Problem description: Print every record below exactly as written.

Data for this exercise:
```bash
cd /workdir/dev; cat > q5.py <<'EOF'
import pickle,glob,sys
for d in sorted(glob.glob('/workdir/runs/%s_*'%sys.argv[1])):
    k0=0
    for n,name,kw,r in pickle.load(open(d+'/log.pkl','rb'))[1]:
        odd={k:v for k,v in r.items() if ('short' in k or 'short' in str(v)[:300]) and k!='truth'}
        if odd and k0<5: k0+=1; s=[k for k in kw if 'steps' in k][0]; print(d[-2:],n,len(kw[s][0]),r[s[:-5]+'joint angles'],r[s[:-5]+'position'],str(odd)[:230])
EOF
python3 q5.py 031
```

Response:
```bash
cd /workdir/dev; cat > q5.py <<'EOF'
import pickle,glob,sys
for d in sorted(glob.glob('/workdir/runs/%s_*'%sys.argv[1])):
    k0=0
    for n,name,kw,r in pickle.load(open(d+'/log.pkl','rb'))[1]:
        odd={k:v for k,v in r.items() if ('short' in k or 'short' in str(v)[:300]) and k!='truth'}
        if odd and k0<5: k0+=1; s=[k for k in kw if 'steps' in k][0]; print(d[-2:],n,len(kw[s][0]),r[s[:-5]+'joint angles'],r[s[:-5]+'position'],str(odd)[:230])
EOF
python3 q5.py 031
```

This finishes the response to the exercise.